Buscar sentido es un ejercicio que no solo nos permite ser humanos, sino que también nos obliga a serlo. En esa búsqueda nos descubrimos pensantes, conscientes, vulnerables. Como ya vislumbró Descartes, el pensamiento nos abre a la existencia, y con ella, a todo lo posible. Pero no se trata de una tarea puntual, sino del trabajo de toda una vida. El sentido no se encuentra, se construye. Nos constituye, nos envuelve, nos define. Forma parte del proceso de personalización, y como tal, embellece éticamente las circunstancias que nos rodean.
Sin embargo, la búsqueda de sentido no es tarea fácil.
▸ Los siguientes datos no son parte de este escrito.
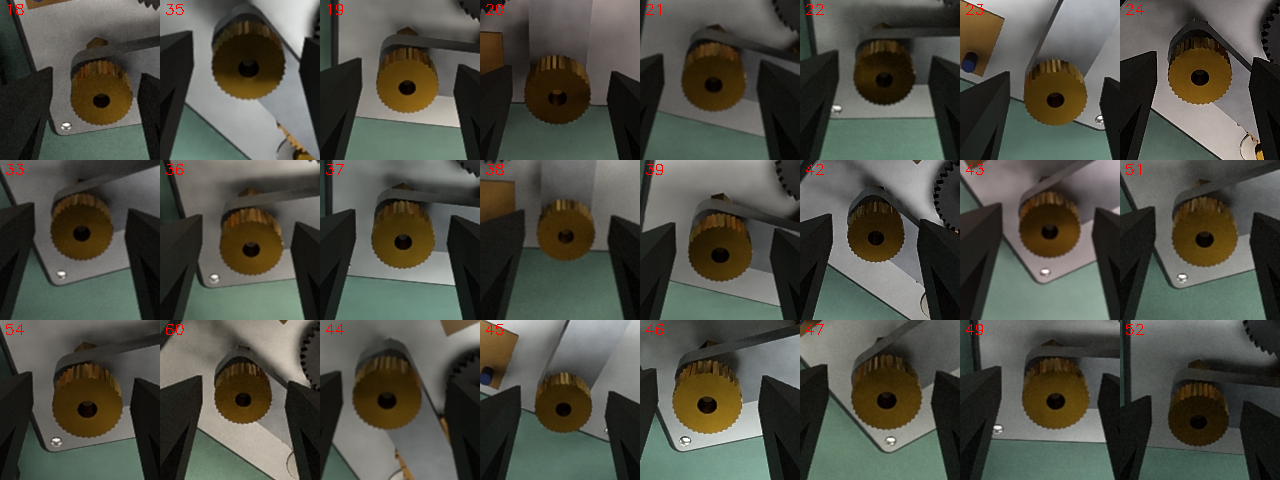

Desde que el ser humano es tal, ha intentado comprender el porqué de su existencia, el para qué de su dolor, el sentido de su muerte. Hemos creado mitos, filosofías, sistemas de pensamiento, narrativas colectivas. Pero, en el fondo, seguimos siendo criaturas que se preguntan, que dudan, que tropiezan con el misterio de estar vivos y de pensarnos.
Hoy, en una sociedad saturada de estímulos, de datos, de algoritmos que predicen nuestros deseos antes de que los formulemos, la pregunta por el sentido parece un gesto subversivo. Vivimos en lo que Byung-Chul Han llama “la sociedad del rendimiento”, donde el sujeto se explota a sí mismo en nombre de la libertad. En ese contexto, se hace necesaria una resistencia íntima: detenernos a pensar, a sentir, a preguntarnos.
Es en los momentos de quiebre —cuando la vida nos sacude, cuando el control se nos escapa entre los dedos— donde la pregunta por el sentido se vuelve ineludible. Ya no se trata de grandes interrogantes metafísicos, sino de un simple y desgarrador “¿por qué?”. Los verbos, sujetos y predicados se hacen implícitos, pero están más presentes que nunca. El lenguaje se reduce al mismo tiempo que se multiplica la intensidad de la pregunta.
Es ahí donde la fe nos acompaña. La fe como experiencia íntima, como diálogo interior, como apertura a lo trascendente. La fe que no necesita rituales vacíos, sino silencio, escucha y presencia. Como decía Simone Weil, “la atención, absolutamente pura y sin mezcla, es oración”. La fe no nos dará todas las respuestas que estamos buscando, pero nos sostendrá. La fe no explica, pero abraza.
Zygmunt Bauman hablaba de la “modernidad líquida”, donde todo es transitorio, inestable, fugaz. En ese mundo, el sentido no puede venir dado desde fuera, sino que debe ser cultivado desde dentro. No hay mapas, solo brújulas. No hay certezas, solo caminos. Y eso exige una enorme valentía: la de vivir sin garantías, la de confiar sin pruebas, la de amar sin seguridades. El sentido, no pocas veces, se nos presentará reflejado en gestos y palabras que habíamos alejado a nuestras afueras o relegado al silencio. Hace falta mucha solidez para saberlo descubrir, pero sobre todo hace falta el coraje de volver nuestra mirada al original y dejar pasar el reflejo.
Por eso, cuando la fe se reduce a una práctica religiosa convertida en sistema cerrado, en catálogo de respuestas prefabricadas, en moralina disfrazada de espiritualidad, deja de ser espacio de búsqueda para convertirse en trinchera. Y en las trincheras no se piensa, se sobrevive. No se dialoga, se impone. No se ama, se teme.
Una fe y una espiritualidad auténticas no necesitan de trincheras. Se alimentan de preguntas, de grietas, de humanidad. Como afirma Martha Nussbaum, “la capacidad de imaginar la vida del otro es esencial para cualquier proyecto ético”. Y eso solo es posible si nos permitimos dudar, si nos abrimos a la fragilidad, si dejamos de fingir que lo tenemos todo claro.
La búsqueda de sentido no es un lujo filosófico, es una necesidad vital. No es un ejercicio intelectual, es una urgencia existencial. Y quienes tenemos fe —aunque sea una fe herida, tambaleante, contradictoria— estamos llamados acompañar preguntas más que a ofrecer respuestas. A caminar juntos a otros más que a imponer caminos. A despertar conciencias más que a tranquilizarlas.
Porque, al final, lo que más necesita el mundo no son certezas, sino sentido. Y buscarlo, es un arte mayor.